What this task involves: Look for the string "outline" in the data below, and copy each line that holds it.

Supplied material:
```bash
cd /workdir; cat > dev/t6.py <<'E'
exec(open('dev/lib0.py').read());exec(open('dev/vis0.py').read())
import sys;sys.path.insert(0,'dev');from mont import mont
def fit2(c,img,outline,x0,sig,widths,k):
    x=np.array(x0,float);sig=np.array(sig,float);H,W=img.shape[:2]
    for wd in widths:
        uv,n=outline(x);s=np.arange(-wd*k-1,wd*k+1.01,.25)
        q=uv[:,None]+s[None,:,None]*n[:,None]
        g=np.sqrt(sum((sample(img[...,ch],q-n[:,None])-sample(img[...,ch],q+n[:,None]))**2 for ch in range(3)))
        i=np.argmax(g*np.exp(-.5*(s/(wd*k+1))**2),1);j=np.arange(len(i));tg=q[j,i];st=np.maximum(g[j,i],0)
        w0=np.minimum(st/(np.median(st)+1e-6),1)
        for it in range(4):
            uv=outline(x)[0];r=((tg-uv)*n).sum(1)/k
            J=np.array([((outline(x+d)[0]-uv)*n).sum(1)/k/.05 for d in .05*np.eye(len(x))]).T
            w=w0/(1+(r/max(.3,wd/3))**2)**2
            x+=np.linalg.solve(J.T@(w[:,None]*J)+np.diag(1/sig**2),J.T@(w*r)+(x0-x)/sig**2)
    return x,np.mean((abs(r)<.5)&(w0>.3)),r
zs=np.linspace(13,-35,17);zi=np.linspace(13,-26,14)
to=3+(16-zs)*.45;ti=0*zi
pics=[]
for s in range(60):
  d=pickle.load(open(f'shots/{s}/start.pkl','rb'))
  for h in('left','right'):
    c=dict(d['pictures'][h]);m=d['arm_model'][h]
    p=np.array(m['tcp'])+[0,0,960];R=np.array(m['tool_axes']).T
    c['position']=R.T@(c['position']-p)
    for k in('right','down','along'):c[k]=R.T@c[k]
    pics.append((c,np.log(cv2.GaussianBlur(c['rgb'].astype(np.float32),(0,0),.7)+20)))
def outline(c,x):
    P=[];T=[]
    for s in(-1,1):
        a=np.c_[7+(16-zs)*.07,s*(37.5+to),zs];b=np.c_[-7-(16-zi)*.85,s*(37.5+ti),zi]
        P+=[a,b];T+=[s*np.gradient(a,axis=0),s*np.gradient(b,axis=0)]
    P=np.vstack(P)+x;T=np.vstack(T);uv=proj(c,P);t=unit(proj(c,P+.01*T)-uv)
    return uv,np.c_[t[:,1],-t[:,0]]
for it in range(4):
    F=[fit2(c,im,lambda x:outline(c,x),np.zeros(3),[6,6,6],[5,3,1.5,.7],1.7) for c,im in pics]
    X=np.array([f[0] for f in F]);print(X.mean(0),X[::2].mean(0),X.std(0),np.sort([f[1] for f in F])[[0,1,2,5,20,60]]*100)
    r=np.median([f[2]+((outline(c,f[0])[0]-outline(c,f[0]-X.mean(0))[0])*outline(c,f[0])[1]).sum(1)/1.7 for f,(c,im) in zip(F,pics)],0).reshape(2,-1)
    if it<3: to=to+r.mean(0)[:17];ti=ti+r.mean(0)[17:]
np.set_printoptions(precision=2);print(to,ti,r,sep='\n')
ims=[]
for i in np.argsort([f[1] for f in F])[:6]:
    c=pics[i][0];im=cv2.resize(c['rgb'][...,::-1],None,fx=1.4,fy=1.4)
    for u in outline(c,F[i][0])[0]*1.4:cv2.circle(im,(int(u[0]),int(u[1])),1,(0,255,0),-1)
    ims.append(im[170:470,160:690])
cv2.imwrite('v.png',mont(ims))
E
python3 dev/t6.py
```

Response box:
def fit2(c,img,outline,x0,sig,widths,k):
        uv,n=outline(x);s=np.arange(-wd*k-1,wd*k+1.01,.25)
            uv=outline(x)[0];r=((tg-uv)*n).sum(1)/k
            J=np.array([((outline(x+d)[0]-uv)*n).sum(1)/k/.05 for d in .05*np.eye(len(x))]).T
def outline(c,x):
    F=[fit2(c,im,lambda x:outline(c,x),np.zeros(3),[6,6,6],[5,3,1.5,.7],1.7) for c,im in pics]
    r=np.median([f[2]+((outline(c,f[0])[0]-outline(c,f[0]-X.mean(0))[0])*outline(c,f[0])[1]).sum(1)/1.7 for f,(c,im) in zip(F,pics)],0).reshape(2,-1)
    for u in outline(c,F[i][0])[0]*1.4:cv2.circle(im,(int(u[0]),int(u[1])),1,(0,255,0),-1)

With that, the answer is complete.